Gbyl K, Rostrup E, Raghava JM, Andersen C, Rosenberg R, Larsson HBW, Videbech P.Prog Neuropsychopharmacol Biol Psychiatry. 2020 Jul 27:110048. doi: 10.1016/j.pnpbp.2020.110048. Online ahead of print.PMID: 32730916 The abstract is copied below:
Abstract
It is thought that the hippocampal neurogenesis is an important mediator of the antidepressant effect of electroconvulsive therapy (ECT). However, most previous studies failed to demonstrate the relationship between the increase in the hippocampal volume and the antidepressant effect. We reinvestigated this relationship by looking at distinct hippocampal subregions and applying repeated measures correlation. Using a 3 Tesla MRI-scanner, we scanned 22 severely depressed in-patients at three time points: before the ECT series, after the series, and at six-month follow-up. The depression severity was assessed by the 17-item Hamilton Rating Scale for Depression (HAMD-17). The hippocampus was segmented into subregions using Freesurfer software. The dentate gyrus (DG) was the primary region of interest (ROI), due to the role of this region in neurogenesis. The other major hippocampal subregions were the secondary ROIs (n = 20). The general linear mixed model and the repeated measures correlation were used for statistical analyses. Immediately after the ECT series, a significant volume increase was present in the right DG (Cohen's d = 1.7) and the left DG (Cohen's d = 1.5), as well as 15 out of 20 secondary ROIs. The clinical improvement, i.e., the decrease in HAMD-17 score, was correlated to the increase in the right DG volume (rrm = -0.77, df = 20, p < .001), and the left DG volume (rrm = -0.75, df = 20, p < .001). Similar correlations were observed in 14 out of 20 secondary ROIs. Thus, ECT induces an increase not only in the volume of the DG, but also in the volume of other major hippocampal subregions. The volumetric increases may reflect a neurobiological process that may be related to the ECT's antidepressant effect. Further investigation of the relationship between hippocampal subregions and the antidepressant effect is warranted. A statistical approach taking the repeated measurements into account should be preferred in the analyses.
And from the text:
Conclusions and implications

A course of ECT induces transient volume increases not only in the DG, but also in several other hippocampal subregions. These volume increases are associated with decreases in the Hamilton scale score, i.e. the clinical improvement. Smaller pre-treatment volumes of several hippocampal subregions, but not the DG, are associated with a better response to ECT.
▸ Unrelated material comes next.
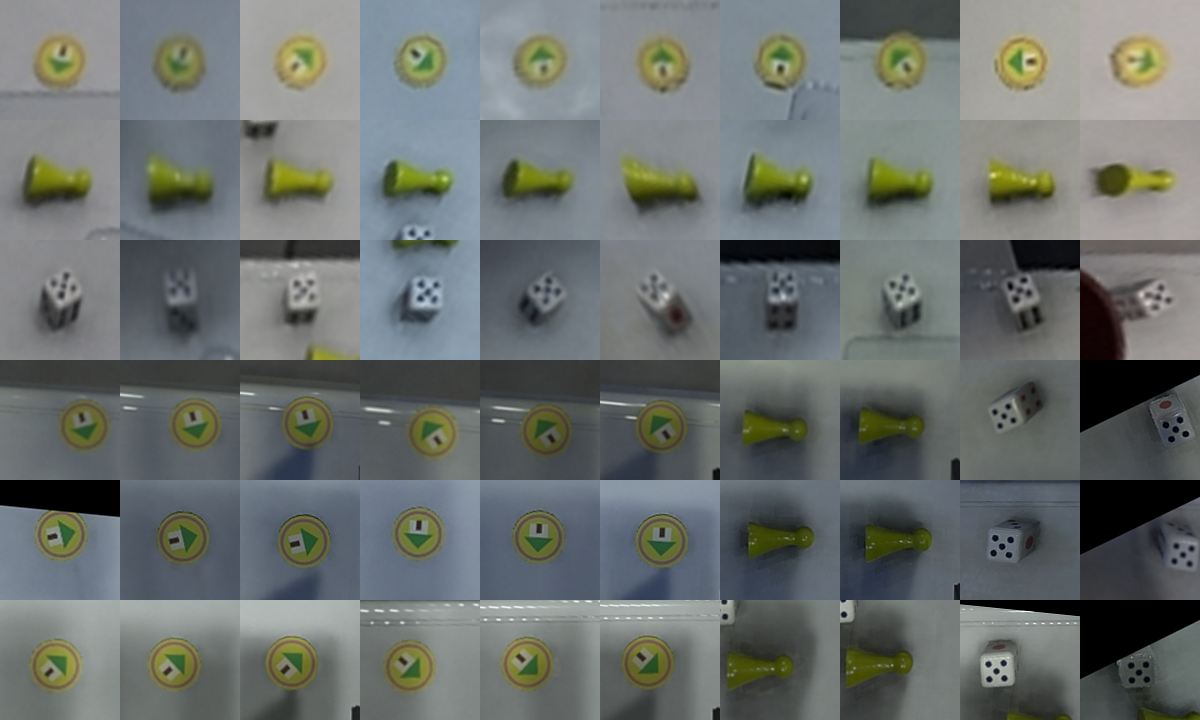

The study has two main implications: 1) Further investigation of the relationship between the distinct subregions of the hippocampus and the antidepressant effect is warranted. A statistical approach taking the repeated measurements into account should be preferred. Moreover, using T2-weighted data and an ultra-high resolution 7 Tesla scanner could improve the accuracy of the hippocampal subregion segmentation. 2) The predictive value of the smaller pre-treatment hippocampal volumes for the favorable ECT-response should be further investigated. Notably, it is worth assessing whether the combination of the three following types of information yields a sufficient predictive value of favorable ECT-outcome: 1) neuroimaging data described above 2), biochemical tests of the HPA-axis function, and 3) the clinical symptoms of melancholia. Ideally, further investigation should be conducted by initiatives such as the Global ECT-MRI Research Collaboration (Oltedal et al., 2017).

The remarkable structural brain changes associated with ECT have only recently become the focus of intense research scrutiny. The preliminary findings of lack of relationship between structural change and clinical state are now coming into question, with more studies and more sophisticated methodologies, both statistical and imaging. It seems much more intuitive that some of the changes do, in fact, correlate with clinical state.

That the structural changes revert to baseline after months, does not preclude the possibility that they may be due to neurogenesis and are markers of the brain processes necessary to resolve a severe episode of depression.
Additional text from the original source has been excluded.